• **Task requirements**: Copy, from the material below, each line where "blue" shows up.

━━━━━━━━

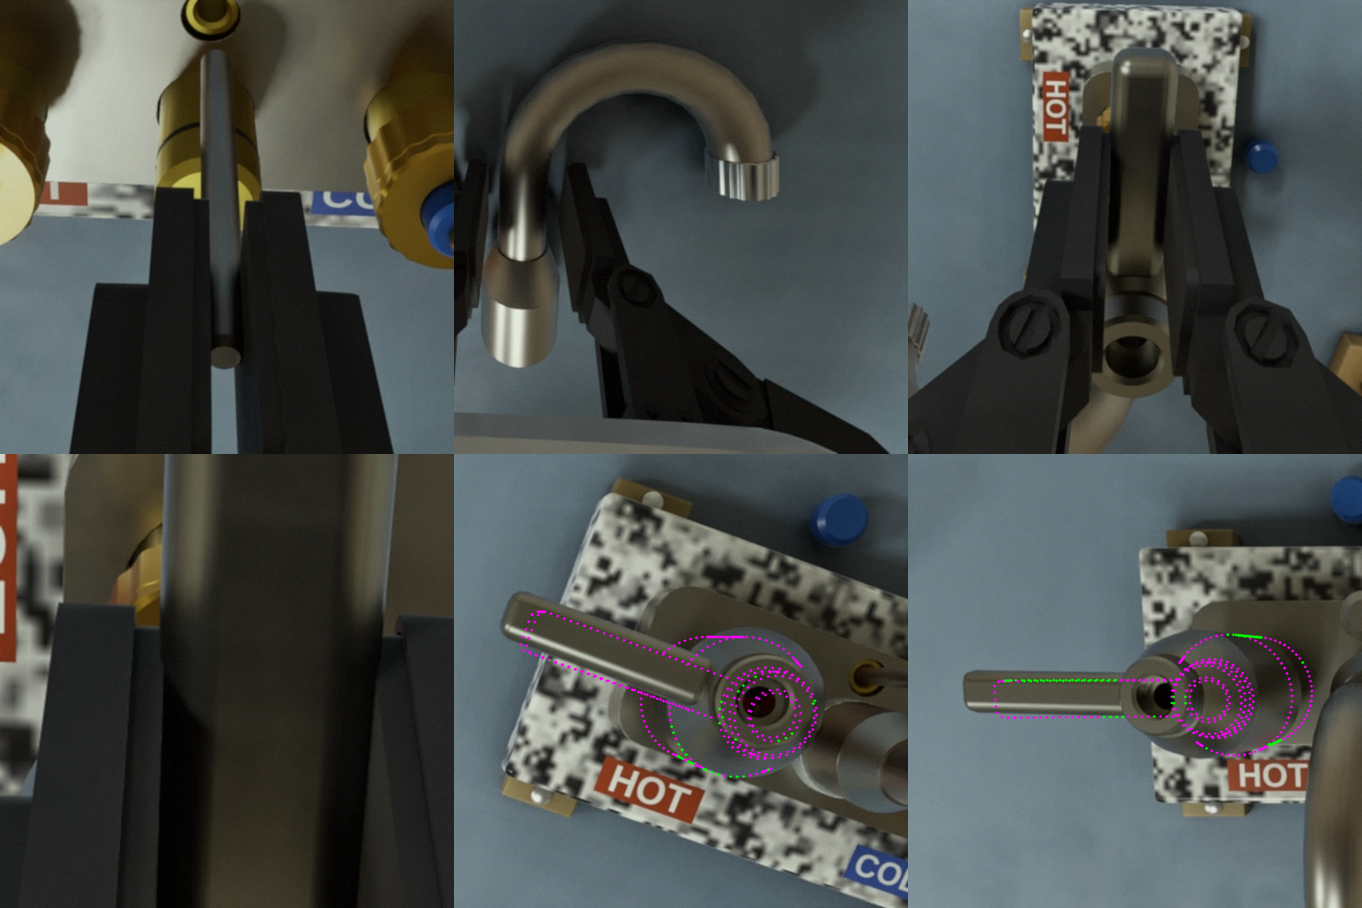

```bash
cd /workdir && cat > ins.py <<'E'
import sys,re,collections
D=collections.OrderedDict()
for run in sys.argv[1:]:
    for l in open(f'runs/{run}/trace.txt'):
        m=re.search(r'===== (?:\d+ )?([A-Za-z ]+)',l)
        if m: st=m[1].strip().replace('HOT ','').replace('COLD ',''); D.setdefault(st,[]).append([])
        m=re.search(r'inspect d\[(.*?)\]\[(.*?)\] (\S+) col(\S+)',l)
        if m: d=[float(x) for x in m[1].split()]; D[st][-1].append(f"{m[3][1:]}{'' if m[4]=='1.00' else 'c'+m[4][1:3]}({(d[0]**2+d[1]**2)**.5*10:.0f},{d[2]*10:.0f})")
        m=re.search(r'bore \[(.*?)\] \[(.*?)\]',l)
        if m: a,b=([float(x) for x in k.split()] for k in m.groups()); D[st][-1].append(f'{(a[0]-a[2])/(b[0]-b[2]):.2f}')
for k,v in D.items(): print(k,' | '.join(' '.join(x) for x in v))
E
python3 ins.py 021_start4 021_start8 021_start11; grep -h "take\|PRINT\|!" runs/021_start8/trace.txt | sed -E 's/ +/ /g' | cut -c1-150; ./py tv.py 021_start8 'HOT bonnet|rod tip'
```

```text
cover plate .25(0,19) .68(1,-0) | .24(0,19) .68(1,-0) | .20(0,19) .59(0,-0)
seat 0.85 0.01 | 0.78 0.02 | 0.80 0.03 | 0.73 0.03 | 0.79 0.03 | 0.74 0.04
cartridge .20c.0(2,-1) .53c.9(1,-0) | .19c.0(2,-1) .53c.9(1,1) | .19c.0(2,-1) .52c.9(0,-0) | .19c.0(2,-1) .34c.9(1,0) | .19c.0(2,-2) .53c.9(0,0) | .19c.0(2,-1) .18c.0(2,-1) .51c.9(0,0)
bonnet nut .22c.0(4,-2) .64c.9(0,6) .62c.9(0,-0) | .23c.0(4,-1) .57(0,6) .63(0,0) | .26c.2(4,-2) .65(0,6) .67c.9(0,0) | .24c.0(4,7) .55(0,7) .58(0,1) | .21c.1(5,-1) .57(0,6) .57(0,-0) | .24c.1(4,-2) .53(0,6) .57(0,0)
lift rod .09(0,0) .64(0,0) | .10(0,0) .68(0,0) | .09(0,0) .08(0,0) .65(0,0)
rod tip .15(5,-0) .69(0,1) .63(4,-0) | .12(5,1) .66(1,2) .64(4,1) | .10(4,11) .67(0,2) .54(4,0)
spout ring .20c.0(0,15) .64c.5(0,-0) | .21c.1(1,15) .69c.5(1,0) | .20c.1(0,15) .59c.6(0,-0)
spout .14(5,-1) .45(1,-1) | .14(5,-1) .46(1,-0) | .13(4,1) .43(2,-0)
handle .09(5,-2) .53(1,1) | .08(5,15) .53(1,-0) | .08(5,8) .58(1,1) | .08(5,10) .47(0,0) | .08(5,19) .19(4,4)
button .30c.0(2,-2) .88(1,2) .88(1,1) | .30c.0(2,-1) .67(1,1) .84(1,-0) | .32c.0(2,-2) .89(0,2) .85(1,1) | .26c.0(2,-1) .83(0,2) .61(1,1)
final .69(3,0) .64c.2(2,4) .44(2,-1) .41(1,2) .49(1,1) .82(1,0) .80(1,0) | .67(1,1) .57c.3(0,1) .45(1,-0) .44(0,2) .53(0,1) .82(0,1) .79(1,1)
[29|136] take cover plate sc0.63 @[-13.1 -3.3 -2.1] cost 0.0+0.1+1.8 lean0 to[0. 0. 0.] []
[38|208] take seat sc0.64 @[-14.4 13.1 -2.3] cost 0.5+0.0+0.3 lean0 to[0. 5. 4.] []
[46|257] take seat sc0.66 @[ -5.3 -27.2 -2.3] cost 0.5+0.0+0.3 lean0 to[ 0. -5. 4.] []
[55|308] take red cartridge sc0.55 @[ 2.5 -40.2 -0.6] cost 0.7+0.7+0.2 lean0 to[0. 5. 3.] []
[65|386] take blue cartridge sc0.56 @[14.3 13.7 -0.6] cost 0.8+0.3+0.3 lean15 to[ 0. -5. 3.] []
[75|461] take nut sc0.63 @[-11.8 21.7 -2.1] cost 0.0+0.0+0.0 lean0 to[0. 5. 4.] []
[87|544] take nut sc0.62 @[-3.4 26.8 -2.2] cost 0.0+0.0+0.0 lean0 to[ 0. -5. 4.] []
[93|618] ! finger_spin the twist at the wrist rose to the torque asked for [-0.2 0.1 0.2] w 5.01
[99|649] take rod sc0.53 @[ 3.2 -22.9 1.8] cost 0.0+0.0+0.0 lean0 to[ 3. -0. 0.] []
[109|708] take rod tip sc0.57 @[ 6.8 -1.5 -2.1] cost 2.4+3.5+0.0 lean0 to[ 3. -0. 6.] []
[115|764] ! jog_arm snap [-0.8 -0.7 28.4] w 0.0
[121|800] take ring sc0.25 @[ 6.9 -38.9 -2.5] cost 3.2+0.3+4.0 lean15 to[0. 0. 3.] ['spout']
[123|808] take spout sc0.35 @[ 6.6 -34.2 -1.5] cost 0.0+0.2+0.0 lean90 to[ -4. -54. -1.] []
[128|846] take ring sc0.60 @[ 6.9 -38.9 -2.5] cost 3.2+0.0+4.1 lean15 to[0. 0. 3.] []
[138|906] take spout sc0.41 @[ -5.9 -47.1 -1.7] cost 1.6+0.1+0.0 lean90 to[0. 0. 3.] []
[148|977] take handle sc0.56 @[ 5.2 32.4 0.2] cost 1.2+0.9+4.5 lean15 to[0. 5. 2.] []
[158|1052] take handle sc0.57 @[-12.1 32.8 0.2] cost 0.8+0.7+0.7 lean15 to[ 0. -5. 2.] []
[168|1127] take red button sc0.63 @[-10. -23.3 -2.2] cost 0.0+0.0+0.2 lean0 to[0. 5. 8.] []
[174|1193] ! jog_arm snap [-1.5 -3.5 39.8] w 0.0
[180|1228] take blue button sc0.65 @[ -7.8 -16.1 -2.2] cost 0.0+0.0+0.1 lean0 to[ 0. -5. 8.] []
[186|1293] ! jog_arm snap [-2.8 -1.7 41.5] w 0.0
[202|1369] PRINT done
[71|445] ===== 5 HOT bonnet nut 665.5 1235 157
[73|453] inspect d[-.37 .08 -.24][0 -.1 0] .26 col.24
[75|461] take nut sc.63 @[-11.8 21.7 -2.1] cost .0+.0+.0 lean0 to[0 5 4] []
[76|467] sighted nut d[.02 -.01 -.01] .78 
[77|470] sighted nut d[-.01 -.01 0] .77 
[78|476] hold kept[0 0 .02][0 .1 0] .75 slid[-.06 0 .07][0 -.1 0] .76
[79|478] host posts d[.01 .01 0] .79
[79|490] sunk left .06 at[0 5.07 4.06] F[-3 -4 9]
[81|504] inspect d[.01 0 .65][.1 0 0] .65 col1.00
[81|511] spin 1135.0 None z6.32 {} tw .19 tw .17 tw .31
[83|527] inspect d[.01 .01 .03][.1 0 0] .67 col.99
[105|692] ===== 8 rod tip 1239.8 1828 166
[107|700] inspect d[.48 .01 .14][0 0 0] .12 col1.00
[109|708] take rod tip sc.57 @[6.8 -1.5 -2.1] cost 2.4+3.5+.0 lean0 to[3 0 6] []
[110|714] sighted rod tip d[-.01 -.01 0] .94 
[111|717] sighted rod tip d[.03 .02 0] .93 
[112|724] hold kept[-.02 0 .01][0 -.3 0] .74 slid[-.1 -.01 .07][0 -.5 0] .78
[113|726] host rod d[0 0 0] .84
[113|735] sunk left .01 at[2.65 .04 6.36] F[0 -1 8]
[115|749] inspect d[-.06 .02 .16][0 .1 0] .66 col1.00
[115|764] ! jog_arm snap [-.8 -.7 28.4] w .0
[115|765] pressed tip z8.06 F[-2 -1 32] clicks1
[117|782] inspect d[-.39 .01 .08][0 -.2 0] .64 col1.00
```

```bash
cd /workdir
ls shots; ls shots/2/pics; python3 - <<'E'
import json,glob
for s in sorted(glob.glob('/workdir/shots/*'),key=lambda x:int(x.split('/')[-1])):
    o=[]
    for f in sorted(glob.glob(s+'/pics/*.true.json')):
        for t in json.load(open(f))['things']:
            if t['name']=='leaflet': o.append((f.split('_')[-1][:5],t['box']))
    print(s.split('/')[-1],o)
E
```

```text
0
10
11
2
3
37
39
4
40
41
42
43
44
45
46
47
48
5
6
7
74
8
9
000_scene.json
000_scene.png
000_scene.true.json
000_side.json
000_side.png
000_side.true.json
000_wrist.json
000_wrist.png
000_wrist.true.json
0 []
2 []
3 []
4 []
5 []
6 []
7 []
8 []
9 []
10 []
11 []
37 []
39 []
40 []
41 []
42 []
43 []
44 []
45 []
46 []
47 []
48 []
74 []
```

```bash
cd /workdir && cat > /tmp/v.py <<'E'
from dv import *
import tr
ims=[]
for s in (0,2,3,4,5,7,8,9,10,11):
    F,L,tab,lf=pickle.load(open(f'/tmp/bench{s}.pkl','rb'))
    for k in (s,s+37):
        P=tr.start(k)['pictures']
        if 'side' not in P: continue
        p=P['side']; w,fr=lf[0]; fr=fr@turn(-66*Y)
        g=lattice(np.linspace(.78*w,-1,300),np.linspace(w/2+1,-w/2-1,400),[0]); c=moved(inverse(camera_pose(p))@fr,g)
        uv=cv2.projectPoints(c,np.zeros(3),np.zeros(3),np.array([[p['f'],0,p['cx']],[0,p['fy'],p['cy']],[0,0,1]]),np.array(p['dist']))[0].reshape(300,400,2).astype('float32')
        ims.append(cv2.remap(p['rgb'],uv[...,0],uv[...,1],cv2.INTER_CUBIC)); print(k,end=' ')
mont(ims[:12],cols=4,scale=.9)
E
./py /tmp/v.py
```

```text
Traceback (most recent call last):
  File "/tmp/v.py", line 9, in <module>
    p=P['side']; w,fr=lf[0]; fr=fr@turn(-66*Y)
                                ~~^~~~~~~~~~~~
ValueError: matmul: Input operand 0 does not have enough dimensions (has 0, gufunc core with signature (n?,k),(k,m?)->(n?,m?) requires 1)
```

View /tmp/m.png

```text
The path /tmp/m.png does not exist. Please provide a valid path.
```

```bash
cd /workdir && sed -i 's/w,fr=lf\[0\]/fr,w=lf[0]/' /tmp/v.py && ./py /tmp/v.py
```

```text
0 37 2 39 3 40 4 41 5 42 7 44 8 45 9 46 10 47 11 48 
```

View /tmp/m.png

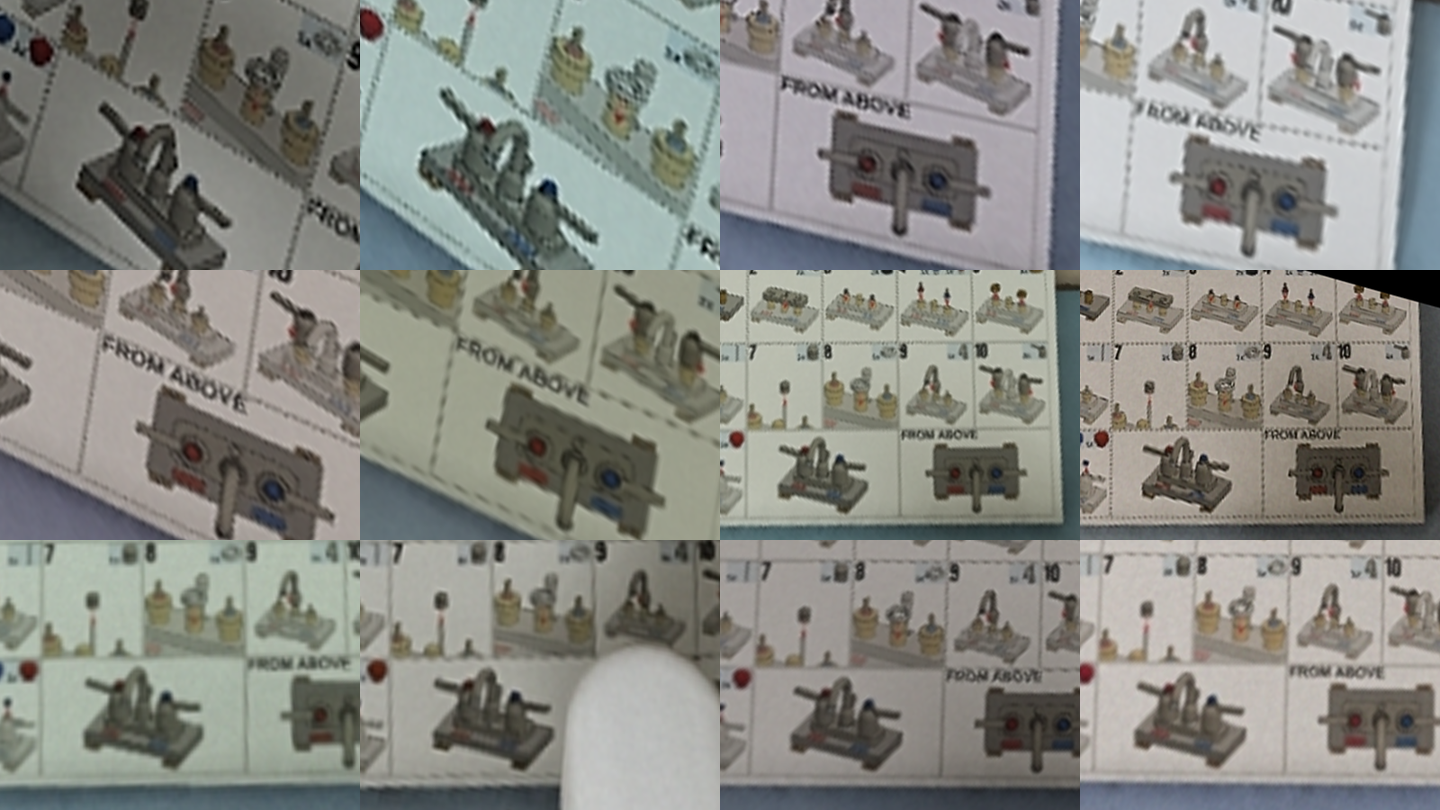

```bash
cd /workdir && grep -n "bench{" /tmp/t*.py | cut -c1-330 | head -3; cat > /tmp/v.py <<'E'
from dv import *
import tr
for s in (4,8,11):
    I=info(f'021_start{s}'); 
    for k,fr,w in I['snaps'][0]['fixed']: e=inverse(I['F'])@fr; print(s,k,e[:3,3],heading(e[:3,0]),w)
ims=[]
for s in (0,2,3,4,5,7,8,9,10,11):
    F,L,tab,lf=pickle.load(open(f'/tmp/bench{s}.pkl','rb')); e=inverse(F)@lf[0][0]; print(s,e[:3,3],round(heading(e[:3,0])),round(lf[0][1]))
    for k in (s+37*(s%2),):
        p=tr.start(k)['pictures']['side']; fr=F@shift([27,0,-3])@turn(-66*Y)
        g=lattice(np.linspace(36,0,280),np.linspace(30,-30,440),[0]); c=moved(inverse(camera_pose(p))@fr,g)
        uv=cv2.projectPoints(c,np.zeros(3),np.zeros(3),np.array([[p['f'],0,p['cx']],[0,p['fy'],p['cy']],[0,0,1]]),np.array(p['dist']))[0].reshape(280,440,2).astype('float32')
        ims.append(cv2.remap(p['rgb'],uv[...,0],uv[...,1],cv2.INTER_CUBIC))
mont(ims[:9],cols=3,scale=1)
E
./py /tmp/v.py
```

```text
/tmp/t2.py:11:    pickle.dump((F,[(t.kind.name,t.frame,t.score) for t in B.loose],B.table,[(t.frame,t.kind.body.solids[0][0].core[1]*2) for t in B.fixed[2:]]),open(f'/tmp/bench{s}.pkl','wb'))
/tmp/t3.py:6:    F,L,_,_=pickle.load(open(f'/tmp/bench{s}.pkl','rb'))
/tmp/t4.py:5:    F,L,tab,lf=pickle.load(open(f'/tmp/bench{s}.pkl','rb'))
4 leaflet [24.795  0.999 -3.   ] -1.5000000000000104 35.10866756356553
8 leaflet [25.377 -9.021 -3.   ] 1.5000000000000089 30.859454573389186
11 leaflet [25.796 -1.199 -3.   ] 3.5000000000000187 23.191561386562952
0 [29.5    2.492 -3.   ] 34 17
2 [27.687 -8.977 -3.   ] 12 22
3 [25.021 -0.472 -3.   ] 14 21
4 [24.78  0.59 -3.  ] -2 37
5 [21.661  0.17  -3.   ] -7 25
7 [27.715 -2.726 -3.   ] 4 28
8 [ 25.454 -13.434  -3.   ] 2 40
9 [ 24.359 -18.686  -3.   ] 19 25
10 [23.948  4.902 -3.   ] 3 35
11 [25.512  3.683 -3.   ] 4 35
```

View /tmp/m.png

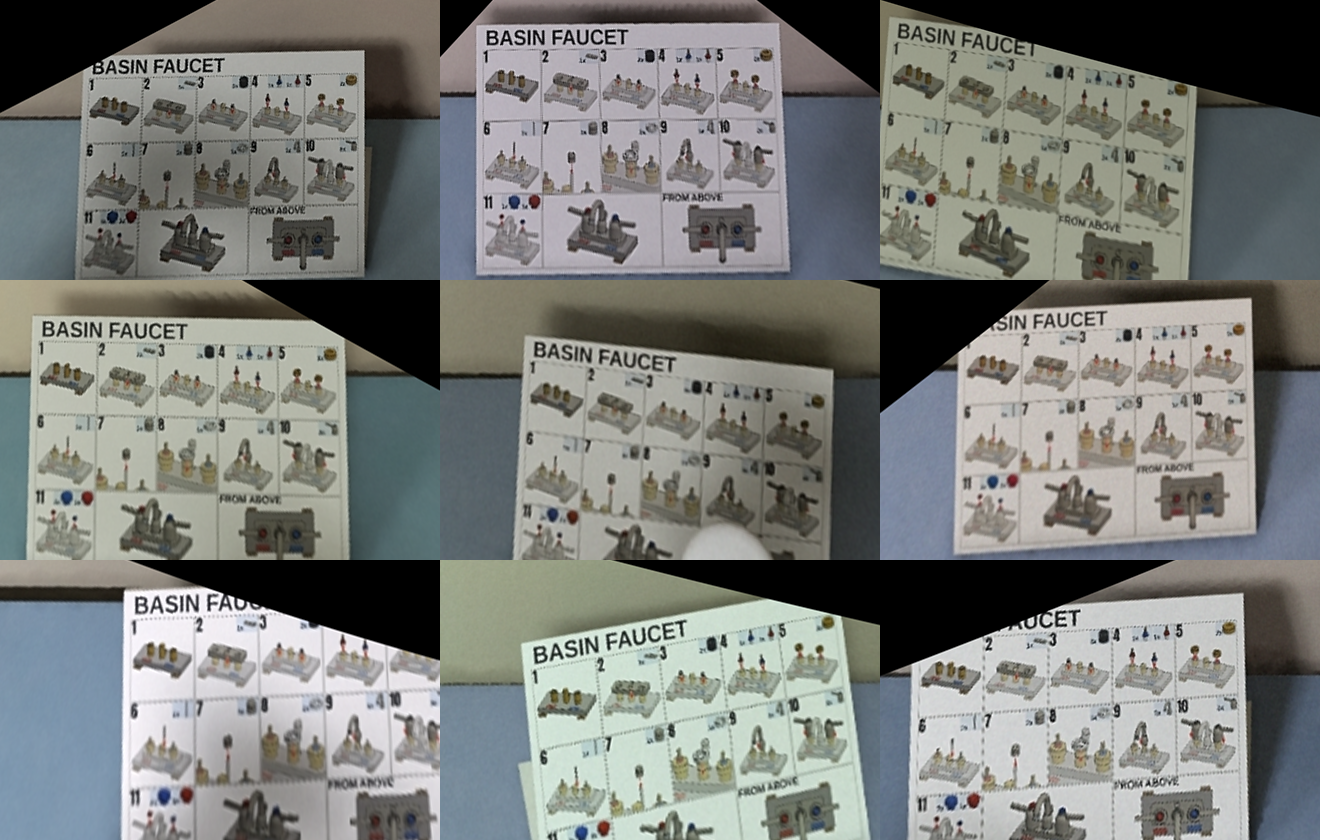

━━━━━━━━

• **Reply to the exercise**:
[65|386] take blue cartridge sc0.56 @[14.3 13.7 -0.6] cost 0.8+0.3+0.3 lean15 to[ 0. -5. 3.] []
[180|1228] take blue button sc0.65 @[ -7.8 -16.1 -2.2] cost 0.0+0.0+0.1 lean0 to[ 0. -5. 8.] []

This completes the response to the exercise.